Complete contracts would specify exactly when breach is efficient and structure the damages accordingly. Incomplete contracts rely on courts to calculate the right damages after the fact. Both approaches recognize the same underlying truth: contracts are economic instruments, not moral absolutes.
Lawyers monetize this gap between moral and economic reasoning. Clients who think contracts are sacred pay more in legal fees than clients who view them as financial tools with built in exit clauses.
The Real Divide
The tension between lawyers and game theorists isn’t really about complete versus incomplete contracts. It’s about different types of expertise and different claims to authority.
Game theorists claim authority through mathematical rigor. Their models prove theorems. The logic is airtight even if the assumptions are debatable. This gives them credibility with engineers, economists, and anyone who values quantitative precision.
Lawyers claim authority through institutional knowledge and practical judgment. They know how courts actually rule, how negotiations actually unfold, and how contracts actually get enforced. This gives them credibility with business people and anyone who values experience over abstraction.
The conflict arises when each group dismisses what the other brings to the table. Game theorists sometimes treat legal reasoning as muddy thinking that could be replaced with clearer mathematics. Lawyers sometimes treat game theory as ivory tower nonsense disconnected from how the world works.
Both are wrong. The best contracts combine mathematical clarity about incentives and outcomes with legal sophistication about interpretation and enforcement. The best negotiators understand both the theory of optimal bargaining and the practice of reading the room.
Why You Should Side With the Math
Despite everything said in defense of lawyers and incomplete contracts, the mathematical perspective deserves the final word.
Game theory doesn’t just model contracts. It reveals fundamental truths about strategic interaction, information asymmetry, and collective action problems. These truths don’t change based on industry norms or legal traditions. They’re as reliable as physics.
When a lawyer tells you that a vague contract term is standard in your industry, game theory lets you ask: standard for whom? Does this term benefit the stronger party at the expense of the weaker? Does it create incentives for the behavior you actually want?
When a lawyer tells you not to worry about a particular contingency because it’s unlikely, game theory lets you calculate whether unlikely means one in a hundred or one in a million, and whether you can afford to be wrong.
When a lawyer tells you to trust the relationship and not over specify, game theory lets you model exactly how much trust is rational given the incentives and the expected duration of the relationship.
The math doesn’t replace legal judgment.
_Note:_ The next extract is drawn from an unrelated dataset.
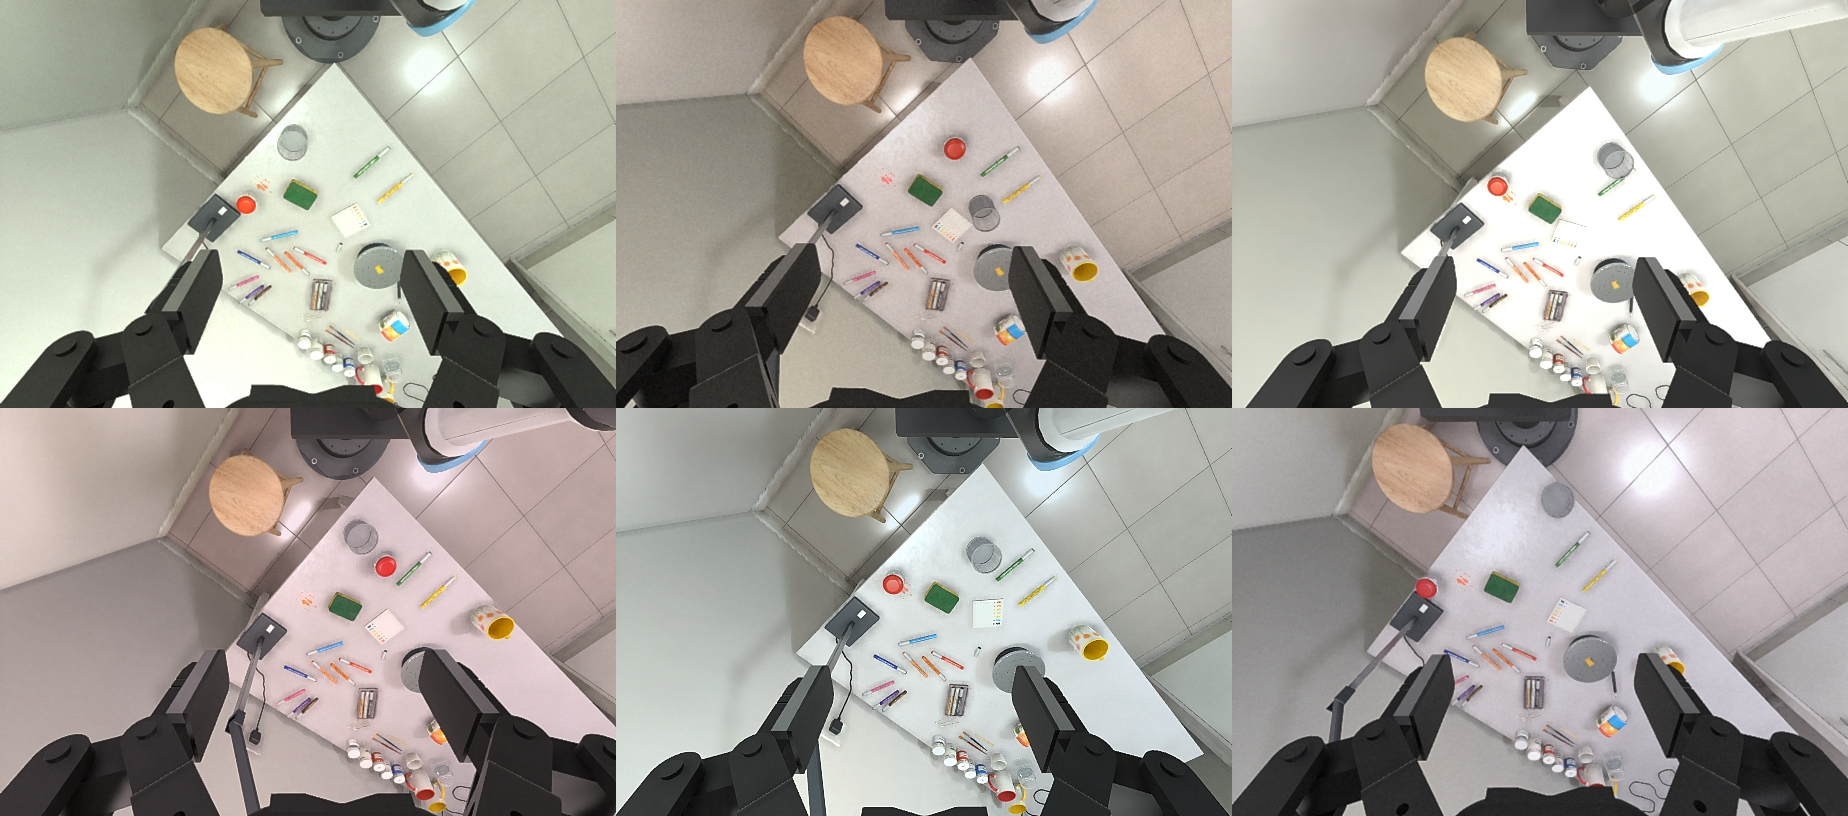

But it keeps legal judgment honest.
Lawyers hate game theorists because mathematics exposes the gaps in legal reasoning. It shows when traditional practices are inefficient. It reveals when vague language masks exploitation. It proves that many things lawyers claim are necessary are actually choices that benefit some parties at the expense of others.
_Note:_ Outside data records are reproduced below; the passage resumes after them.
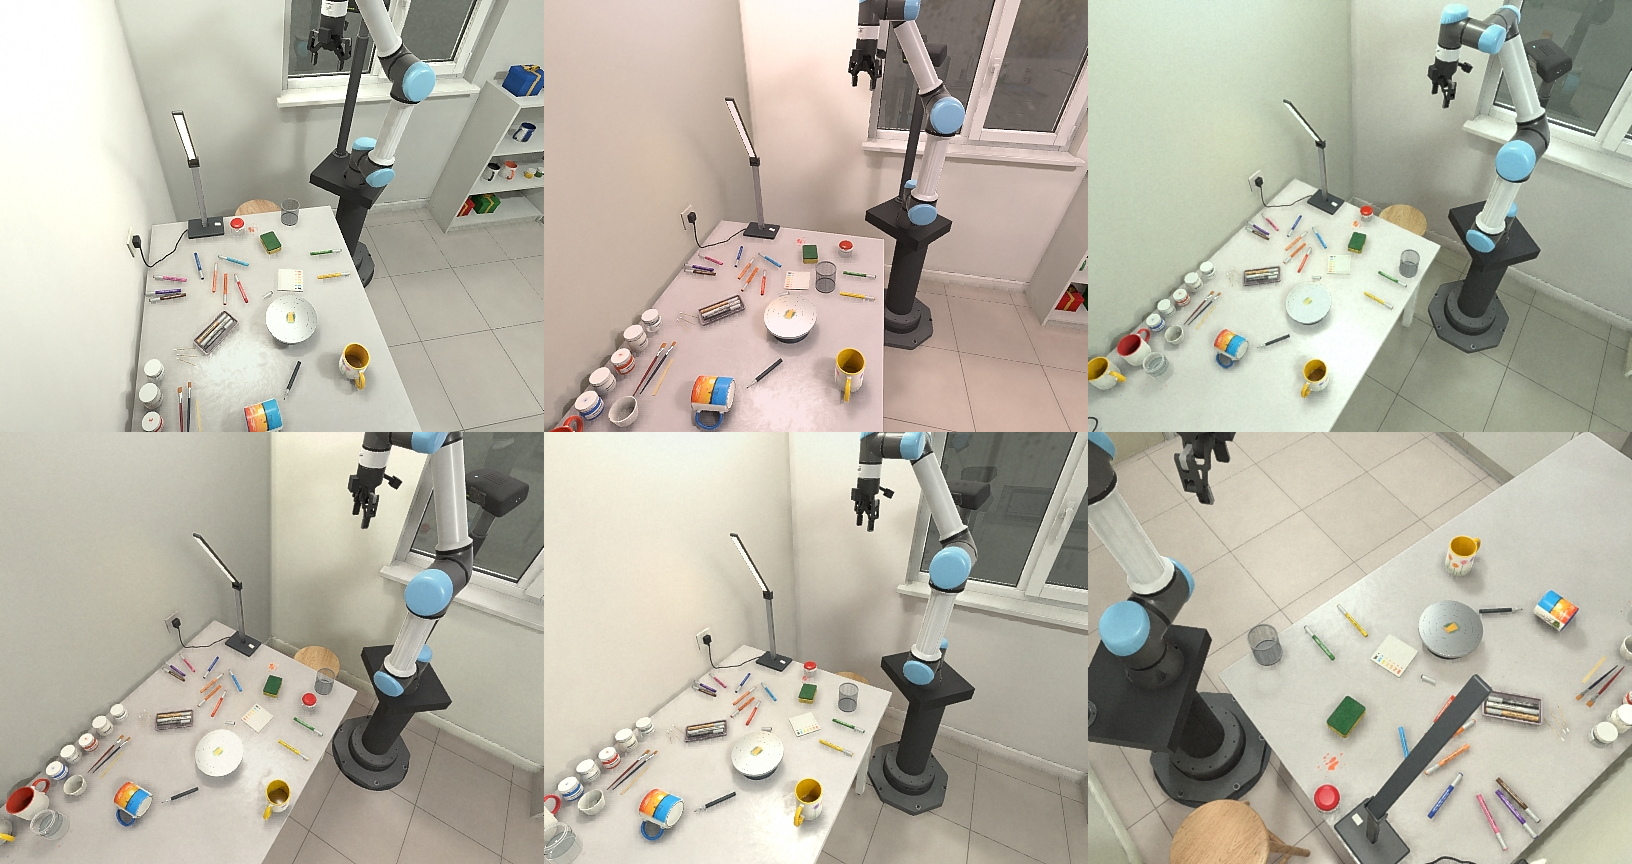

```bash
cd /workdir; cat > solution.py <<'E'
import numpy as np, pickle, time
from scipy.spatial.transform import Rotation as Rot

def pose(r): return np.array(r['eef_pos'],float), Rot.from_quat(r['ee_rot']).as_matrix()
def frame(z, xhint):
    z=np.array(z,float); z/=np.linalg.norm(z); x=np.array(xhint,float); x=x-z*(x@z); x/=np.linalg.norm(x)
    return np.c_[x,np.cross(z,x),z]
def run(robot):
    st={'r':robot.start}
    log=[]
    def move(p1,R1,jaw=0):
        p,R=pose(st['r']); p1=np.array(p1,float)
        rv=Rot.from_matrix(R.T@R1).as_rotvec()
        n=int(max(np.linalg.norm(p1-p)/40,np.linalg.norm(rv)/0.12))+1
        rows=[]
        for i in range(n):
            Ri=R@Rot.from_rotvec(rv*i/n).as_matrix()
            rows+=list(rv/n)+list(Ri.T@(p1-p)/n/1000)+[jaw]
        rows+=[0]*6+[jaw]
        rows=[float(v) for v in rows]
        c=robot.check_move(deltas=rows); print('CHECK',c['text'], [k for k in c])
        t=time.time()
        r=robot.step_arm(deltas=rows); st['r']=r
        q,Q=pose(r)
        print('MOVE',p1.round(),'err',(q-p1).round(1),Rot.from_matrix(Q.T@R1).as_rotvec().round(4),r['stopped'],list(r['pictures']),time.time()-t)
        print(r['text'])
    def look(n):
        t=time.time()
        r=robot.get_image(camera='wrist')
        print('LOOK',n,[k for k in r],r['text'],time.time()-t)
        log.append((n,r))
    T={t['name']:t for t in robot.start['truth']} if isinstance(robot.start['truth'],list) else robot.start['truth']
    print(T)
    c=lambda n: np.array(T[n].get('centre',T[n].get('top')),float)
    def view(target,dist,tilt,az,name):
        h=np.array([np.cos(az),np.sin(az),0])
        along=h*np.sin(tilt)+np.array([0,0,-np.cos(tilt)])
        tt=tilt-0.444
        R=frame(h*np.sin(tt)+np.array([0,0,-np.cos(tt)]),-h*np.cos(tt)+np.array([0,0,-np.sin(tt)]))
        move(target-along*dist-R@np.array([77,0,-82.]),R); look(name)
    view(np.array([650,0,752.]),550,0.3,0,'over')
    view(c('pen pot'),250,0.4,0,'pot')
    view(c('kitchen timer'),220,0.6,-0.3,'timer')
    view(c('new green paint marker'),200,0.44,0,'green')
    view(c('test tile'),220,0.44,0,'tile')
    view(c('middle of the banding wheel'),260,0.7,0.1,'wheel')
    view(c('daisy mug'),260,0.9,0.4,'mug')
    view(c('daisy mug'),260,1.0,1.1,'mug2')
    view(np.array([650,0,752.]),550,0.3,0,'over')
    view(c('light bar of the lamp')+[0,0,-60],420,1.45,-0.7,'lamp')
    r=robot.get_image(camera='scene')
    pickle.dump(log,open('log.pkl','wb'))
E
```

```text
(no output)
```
You should side with the math not because it gives you complete contracts, which remain impossible, but because it gives you clear thinking. In a world where contracts must be incomplete, clarity about what you’re leaving out and why matters more than ever.
The lawyer and the mathematician walk out of that conference room with a contract that will inevitably leave some contingencies unspecified. But if they’ve done their job well, informed by both legal experience and mathematical rigor, they’ve specified the right things and left the right gaps.
That’s not a complete contract. It’s something better: an intelligent incomplete contract, written by people who understand why completeness is impossible and what to do about it.
The game never ends. But knowing the rules helps you play better.